A policeman at Chennai Egmore station, where Howrah-bound trains from the South make a brief halt, remarked about the exodus: "The large crowds remind me of the arrival of Tamil refugees from Sri Lanka decades ago."

On 18 August 2012, Bangalore police arrested three persons for sending SMSs and MMSs, to incite hatred against people from the Northeast. Anees Pasha, Thaseem Nawaz and Shahid Salman Khan were arrested, and four mobiles, two computers and one laptop were seized from them. The culprits are believed to have shown clippings of violence in Assam and told a group of Northeast youth that they would face a similar fate if they continued to stay in Bangalore beyond 20 August.
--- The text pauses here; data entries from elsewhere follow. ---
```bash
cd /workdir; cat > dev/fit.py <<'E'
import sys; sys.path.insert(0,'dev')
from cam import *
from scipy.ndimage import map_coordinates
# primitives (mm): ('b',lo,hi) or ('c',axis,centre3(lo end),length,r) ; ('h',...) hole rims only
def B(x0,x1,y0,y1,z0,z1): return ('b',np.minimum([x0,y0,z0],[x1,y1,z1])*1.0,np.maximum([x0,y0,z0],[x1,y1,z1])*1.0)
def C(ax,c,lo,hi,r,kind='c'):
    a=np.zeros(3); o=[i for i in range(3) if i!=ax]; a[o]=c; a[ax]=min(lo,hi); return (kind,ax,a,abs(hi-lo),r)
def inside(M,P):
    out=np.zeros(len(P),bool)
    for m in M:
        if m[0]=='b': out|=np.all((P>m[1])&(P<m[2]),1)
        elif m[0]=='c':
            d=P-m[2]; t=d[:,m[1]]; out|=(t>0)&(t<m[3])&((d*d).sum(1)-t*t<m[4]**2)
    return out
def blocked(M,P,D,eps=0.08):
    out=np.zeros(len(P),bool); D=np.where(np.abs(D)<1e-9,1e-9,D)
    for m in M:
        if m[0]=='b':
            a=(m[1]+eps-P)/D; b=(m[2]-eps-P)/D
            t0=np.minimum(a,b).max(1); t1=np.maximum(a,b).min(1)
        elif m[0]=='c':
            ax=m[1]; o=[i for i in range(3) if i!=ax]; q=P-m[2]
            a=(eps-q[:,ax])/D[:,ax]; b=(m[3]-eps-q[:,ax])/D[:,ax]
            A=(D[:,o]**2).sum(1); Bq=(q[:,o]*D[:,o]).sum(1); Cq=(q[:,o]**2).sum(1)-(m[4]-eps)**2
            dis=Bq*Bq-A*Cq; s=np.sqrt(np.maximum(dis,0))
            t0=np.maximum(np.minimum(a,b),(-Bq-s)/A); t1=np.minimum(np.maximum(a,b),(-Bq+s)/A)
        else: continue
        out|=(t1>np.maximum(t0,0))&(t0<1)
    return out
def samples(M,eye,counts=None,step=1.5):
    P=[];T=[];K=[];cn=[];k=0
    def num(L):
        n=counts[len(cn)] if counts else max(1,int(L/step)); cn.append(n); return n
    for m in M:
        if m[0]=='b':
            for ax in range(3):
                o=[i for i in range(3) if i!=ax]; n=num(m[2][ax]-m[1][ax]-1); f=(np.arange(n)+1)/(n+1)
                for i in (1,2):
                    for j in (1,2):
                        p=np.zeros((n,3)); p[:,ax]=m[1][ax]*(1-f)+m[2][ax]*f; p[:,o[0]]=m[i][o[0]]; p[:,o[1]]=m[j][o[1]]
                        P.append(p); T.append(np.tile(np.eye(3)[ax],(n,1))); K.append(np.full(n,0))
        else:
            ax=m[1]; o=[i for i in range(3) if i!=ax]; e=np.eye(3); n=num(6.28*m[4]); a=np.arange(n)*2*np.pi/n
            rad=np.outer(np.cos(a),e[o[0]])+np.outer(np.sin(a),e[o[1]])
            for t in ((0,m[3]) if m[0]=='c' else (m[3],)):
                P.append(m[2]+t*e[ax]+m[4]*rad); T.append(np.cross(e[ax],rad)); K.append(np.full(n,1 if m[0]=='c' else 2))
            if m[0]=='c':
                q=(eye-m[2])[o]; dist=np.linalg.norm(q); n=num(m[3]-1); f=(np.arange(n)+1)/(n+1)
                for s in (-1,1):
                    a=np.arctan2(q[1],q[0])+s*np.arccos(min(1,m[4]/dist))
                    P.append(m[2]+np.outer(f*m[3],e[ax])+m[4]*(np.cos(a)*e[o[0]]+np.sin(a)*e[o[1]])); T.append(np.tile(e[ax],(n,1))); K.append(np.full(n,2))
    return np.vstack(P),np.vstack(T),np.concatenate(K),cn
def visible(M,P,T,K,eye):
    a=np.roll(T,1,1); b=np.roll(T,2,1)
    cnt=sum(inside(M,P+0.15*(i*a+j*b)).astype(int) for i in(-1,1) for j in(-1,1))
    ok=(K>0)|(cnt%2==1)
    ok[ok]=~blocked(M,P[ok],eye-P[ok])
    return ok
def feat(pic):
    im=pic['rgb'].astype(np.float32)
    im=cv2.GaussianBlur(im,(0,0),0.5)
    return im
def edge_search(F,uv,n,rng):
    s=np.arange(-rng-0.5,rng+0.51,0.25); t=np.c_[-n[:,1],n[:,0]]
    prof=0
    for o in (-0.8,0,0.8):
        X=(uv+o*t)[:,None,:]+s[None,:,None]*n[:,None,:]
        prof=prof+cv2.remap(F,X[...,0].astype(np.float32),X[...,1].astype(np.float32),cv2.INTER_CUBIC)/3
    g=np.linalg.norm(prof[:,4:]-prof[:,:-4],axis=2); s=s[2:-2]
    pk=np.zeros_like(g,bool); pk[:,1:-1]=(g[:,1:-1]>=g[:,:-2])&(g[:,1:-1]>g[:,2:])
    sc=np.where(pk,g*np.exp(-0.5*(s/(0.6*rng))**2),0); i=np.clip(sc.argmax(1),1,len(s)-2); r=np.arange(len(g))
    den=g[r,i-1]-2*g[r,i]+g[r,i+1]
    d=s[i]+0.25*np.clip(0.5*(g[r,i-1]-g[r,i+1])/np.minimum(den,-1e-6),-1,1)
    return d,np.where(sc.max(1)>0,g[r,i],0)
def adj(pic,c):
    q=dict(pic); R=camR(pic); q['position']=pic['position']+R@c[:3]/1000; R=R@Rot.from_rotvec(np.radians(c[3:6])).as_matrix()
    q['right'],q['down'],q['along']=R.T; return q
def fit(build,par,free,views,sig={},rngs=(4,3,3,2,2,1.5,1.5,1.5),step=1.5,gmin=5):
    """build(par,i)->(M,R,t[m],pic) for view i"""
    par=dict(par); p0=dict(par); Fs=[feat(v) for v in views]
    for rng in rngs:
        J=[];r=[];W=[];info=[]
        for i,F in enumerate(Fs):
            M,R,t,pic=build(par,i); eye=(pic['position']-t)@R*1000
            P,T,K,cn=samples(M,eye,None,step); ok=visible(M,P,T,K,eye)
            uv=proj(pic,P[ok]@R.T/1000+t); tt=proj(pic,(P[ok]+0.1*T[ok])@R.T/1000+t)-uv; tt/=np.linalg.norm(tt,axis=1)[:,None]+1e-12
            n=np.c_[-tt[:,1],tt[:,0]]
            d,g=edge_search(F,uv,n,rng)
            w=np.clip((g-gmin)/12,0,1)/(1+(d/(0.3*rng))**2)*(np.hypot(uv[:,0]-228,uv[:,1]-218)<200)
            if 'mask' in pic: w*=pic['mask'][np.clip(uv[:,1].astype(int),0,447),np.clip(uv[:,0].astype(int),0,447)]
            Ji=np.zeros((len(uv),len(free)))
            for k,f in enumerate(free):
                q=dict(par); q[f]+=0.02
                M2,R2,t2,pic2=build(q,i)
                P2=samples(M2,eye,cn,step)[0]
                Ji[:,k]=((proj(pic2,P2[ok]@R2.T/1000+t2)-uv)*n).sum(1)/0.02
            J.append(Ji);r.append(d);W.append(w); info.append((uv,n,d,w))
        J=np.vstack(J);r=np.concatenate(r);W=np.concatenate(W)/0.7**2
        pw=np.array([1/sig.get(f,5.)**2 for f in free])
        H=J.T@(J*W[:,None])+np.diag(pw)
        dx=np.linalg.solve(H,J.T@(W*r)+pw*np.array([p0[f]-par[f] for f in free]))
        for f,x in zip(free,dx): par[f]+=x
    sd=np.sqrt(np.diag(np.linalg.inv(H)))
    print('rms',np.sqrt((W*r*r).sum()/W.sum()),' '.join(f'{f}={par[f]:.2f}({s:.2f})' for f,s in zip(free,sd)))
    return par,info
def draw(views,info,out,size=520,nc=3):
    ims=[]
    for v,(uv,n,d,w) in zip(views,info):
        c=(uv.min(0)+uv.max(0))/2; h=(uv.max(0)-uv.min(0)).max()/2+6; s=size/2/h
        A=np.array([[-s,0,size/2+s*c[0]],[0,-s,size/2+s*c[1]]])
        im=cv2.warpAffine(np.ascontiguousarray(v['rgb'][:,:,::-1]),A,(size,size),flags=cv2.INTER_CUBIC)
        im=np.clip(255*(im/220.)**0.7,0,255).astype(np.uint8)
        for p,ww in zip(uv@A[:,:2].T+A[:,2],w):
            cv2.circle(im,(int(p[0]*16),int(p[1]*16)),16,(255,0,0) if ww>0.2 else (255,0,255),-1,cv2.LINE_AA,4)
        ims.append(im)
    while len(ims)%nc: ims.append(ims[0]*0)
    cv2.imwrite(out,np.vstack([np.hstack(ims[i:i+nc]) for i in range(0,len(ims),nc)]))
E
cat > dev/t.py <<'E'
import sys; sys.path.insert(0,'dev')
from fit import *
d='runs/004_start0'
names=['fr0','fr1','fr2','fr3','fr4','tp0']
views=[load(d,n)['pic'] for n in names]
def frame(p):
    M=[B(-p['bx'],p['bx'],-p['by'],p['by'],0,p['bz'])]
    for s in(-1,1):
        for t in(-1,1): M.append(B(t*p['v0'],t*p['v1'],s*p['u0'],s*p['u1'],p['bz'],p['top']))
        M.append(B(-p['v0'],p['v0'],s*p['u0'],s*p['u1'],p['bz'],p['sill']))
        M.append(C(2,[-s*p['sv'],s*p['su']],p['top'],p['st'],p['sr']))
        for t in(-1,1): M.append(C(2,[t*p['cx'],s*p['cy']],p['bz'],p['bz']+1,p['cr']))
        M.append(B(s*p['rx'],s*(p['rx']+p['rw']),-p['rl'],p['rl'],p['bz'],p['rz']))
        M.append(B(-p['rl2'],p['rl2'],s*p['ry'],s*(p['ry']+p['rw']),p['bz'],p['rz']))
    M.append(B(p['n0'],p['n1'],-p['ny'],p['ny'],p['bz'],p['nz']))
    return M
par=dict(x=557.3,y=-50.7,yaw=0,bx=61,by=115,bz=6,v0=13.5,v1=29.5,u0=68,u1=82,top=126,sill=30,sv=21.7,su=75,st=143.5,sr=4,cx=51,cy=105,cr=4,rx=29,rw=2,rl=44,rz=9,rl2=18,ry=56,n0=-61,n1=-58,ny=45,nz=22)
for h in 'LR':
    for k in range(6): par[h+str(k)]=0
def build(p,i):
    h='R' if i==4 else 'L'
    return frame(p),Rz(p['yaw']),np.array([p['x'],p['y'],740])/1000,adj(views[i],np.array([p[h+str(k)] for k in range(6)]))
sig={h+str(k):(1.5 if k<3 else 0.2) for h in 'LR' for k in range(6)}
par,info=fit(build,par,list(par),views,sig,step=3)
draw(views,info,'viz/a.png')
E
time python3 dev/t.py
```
In Coimbatore, police arrested a person identified as B Mohammed Sheik Hassain for sending more than 200 hate SMSs. According to Hassain, a person named Anvar first sent him the message. Hassain has been charged under the IPC for threat to national integration and creating public mischief, and under the Copyright Act.

Investigators traced the source of hate messages to Islamist groups such as Popular Front of India, Harkat-ul-Jihad al-Islami, Manita Neeti Pasarai and Karnataka Forum for Dignity. The SMS campaign was designed to create panic among people from the Northeast forcing them to flee and to damage the social fabric and economy. The Kerala State Intelligence was asked to check the veracity of the report with respect to the PFI.

===Bangalore===
Messages were circulated warning people of Northeastern states of India to leave Bangalore and other cities before Eid al-Fitr (the festival that marks the end of Ramadan) which was on 20 August 2012.